Photo by Kelly O'Connor of sittingstill.smugmug.net

Photo by Kelly O’Connor of sittingstill.smugmug.net

One can make the point that baseball is like natural evolution – to succeed/survive, you have to adapt, either constantly or gradually. Rookie pitchers, at least when they first enter the league, are already ahead of the curve. The hitters & advanced scouts can’t really prepare you for what you’re going to see, so the rookie gets a year, maybe two or three, of dominance. Sooner or later, however, the batters will catch up to you, or regression will strike. That can happen as soon as the second year in the majors, or a few seasons down the line. How you adapt to this sudden loss of dominance will determine if you stay in the league.

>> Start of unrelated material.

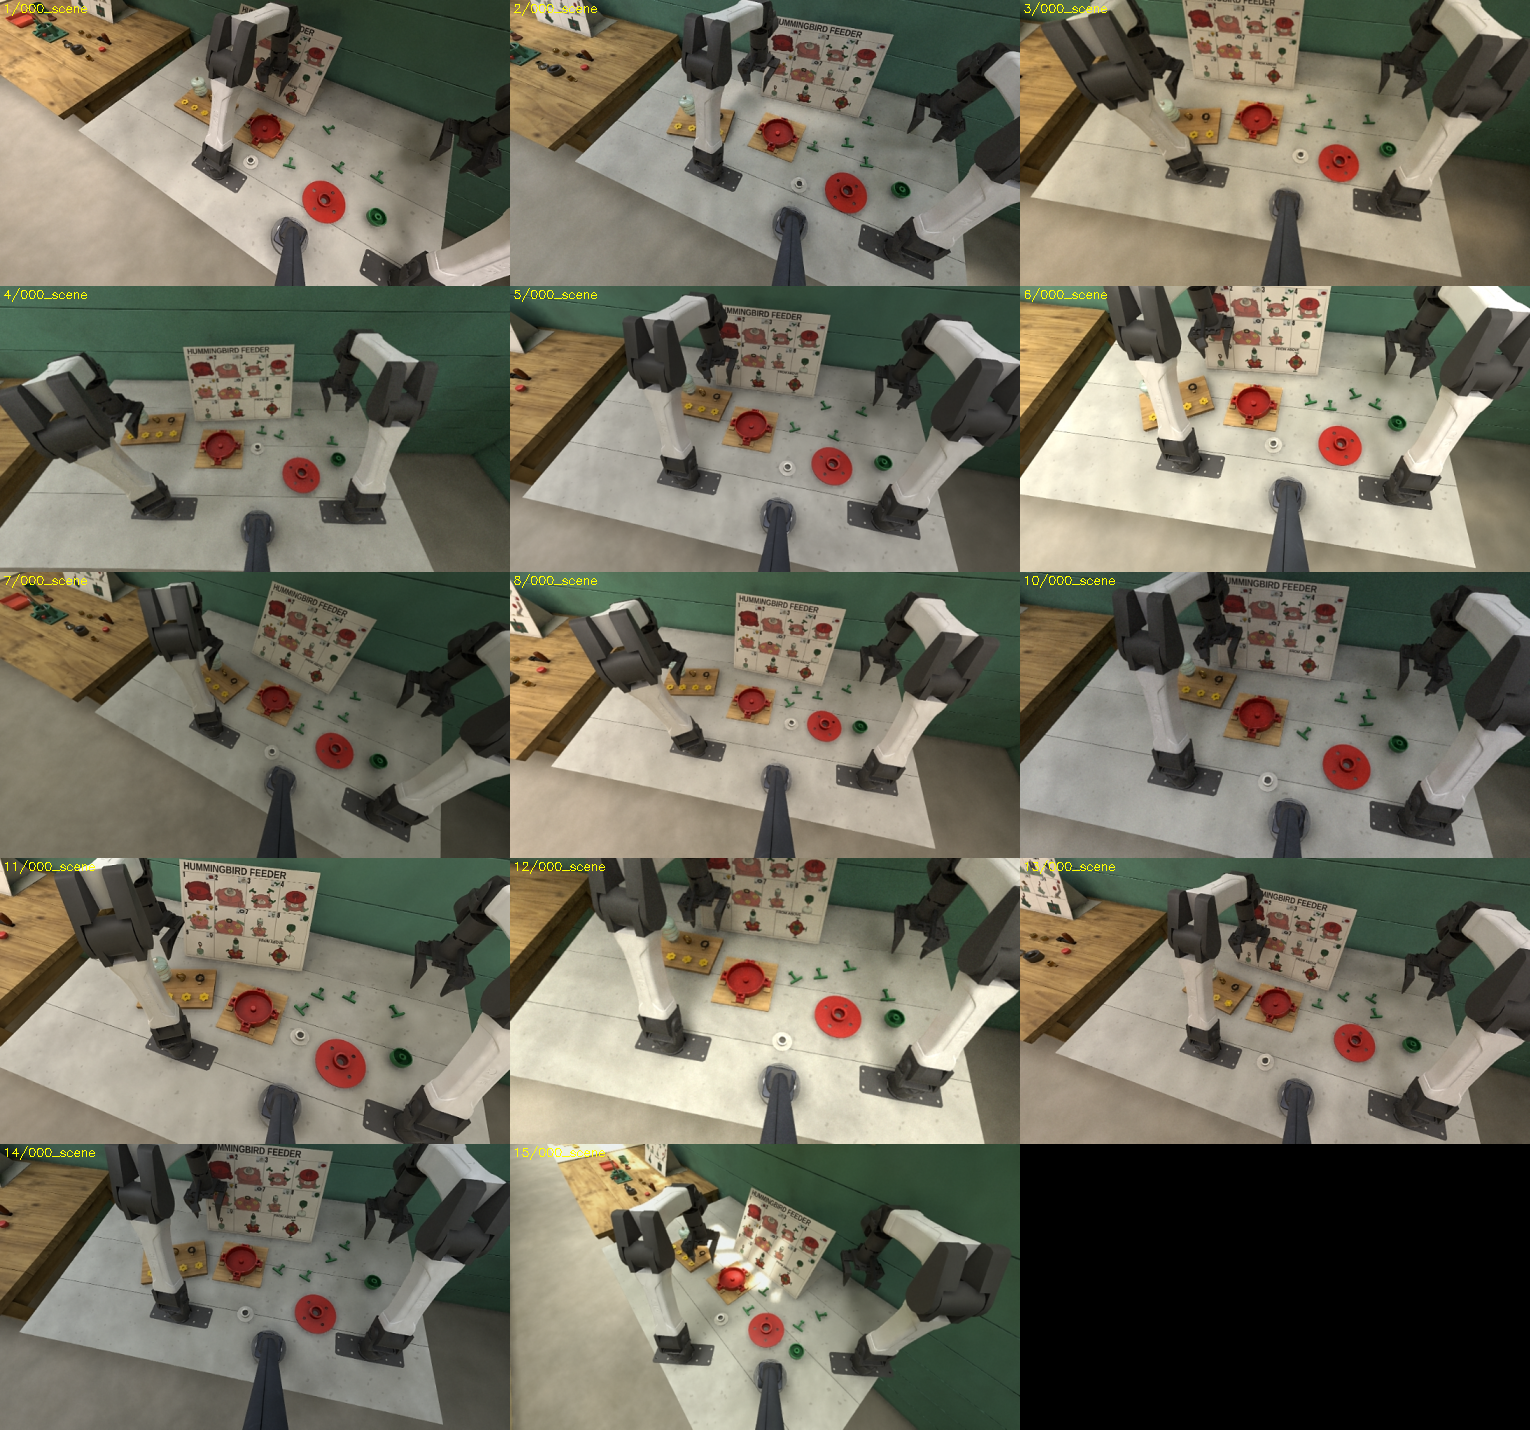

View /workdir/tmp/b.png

For the Red Sox, they’ve come to that point with Jon Lester. From 2008 to 2011, fans loved making lofty predictions about him. He struck out a good 9-or-so batters per game, and wasn’t one to give up homers left and right. An ace for sure, and a possible Cy Young contender. Hell, he even no-hit the Kansas City Royals in 2008.

However, something has changed ever since the latter part of 2011, and for once, I’m not talking about the entire team. Lester’s been quite hittable, and the batters have been making much more contact than ever before. We’ve seen it this year, especially in 0-2 counts – Lester cannot put away batters.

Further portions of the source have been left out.